How does epigenetics affect immune disease?
I believe that in most case it is unclear how epigenetics exactly affects immune diseases. Most studies to date have associative in nature, meaning that epigenetic differences are correlated with the occurrence, or particular phenotypes, of immune mediated inflammatory disorders (IMIDs). That being said, at the level of histone modifications, there is some evidence that epigenetics may actually modulate the inflammatory phenotype through particular epigenetic readers and erasers. One of the biggest problems in understanding how epigenetics affects the pathogenesis and/or etiology is due to the fact that epigenetics is a cell-type specific feature with most studies interrogating heterogeneous populations: any “epigenetic” difference could be the result of population differences and/or actual differences at the level of the epigenome. This is exactly the question we try to elucidate in work package 5 where we seek to disentangle the DNA methylome from cellular heterogeneity.
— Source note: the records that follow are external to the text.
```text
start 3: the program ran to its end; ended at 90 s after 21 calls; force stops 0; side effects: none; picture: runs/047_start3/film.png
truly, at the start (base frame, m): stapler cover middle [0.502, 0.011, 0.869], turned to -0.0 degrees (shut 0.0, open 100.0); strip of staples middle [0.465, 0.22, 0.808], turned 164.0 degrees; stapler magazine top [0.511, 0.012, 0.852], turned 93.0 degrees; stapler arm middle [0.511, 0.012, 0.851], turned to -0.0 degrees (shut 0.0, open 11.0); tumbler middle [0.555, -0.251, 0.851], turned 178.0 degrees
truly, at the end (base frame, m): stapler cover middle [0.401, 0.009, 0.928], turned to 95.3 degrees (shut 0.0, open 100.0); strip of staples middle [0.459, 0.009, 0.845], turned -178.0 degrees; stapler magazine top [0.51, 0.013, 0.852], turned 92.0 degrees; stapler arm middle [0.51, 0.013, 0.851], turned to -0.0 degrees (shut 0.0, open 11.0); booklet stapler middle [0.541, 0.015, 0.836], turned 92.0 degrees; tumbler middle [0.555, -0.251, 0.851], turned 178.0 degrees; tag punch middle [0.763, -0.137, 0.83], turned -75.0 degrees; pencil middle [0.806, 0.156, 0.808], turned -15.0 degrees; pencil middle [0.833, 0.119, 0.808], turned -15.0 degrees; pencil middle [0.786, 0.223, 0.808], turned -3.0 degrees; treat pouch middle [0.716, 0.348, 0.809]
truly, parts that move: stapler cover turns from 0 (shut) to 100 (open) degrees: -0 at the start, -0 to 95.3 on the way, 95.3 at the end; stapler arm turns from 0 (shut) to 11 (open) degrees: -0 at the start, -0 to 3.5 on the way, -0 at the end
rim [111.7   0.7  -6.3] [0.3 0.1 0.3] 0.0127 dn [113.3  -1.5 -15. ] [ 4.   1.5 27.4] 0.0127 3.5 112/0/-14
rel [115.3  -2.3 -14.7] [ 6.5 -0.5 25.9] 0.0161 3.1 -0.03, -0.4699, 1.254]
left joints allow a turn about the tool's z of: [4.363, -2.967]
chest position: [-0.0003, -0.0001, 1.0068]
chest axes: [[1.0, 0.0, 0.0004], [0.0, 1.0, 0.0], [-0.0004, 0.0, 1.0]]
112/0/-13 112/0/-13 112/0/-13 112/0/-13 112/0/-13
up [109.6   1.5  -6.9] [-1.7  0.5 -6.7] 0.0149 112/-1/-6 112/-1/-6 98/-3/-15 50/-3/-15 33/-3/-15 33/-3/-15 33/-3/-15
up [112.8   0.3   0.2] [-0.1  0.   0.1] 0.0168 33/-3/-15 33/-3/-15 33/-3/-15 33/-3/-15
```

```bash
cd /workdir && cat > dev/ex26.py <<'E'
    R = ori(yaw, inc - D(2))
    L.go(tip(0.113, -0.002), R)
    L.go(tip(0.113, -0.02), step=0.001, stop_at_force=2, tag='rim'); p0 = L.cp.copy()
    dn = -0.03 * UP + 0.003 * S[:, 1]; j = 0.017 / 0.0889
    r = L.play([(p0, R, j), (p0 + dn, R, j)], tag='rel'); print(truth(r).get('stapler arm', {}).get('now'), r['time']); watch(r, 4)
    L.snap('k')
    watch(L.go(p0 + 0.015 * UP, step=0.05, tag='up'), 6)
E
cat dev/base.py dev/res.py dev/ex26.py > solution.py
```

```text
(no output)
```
Why is this research novel and does it add to existing techniques?
The current research is novel in that the use of DNA methylation as biomarker for predicting response to therapy has not been implemented outside the field of oncology. Beyond the DNA methylation analyses on peripheral blood, the characterization of DNA methylation on single cells is not an experiment that is done routinely. If successful, our data would not only show that the implementation is possible in peripheral blood, but also provide a resource for other researchers to interrogate the DNA methylome at single cell level.
What is an AI algorithm?
An AI algorithm can be a very broad term. The way we are implementing our algorithm is essentially a set of rules that define, based on the DNA methylome, whether the provided DNA methylation data from a particular sample resembles more a responder or non-responder. The AI algorithm is in our case a (set of) decision tree(s), which essentially boils down the same principle used by daycares in the Netherlands during COVID-19 when deciding whether a could go to the daycare. Importantly, the actual AI algorithm does not need to be the most complicated (although it can certainly be!) but rather the process by which one arrives at such an algorithm. This process is, just like the rest of science, an iterative process by which the most optimal algorithm is decided upon through multiple rounds of training and validation.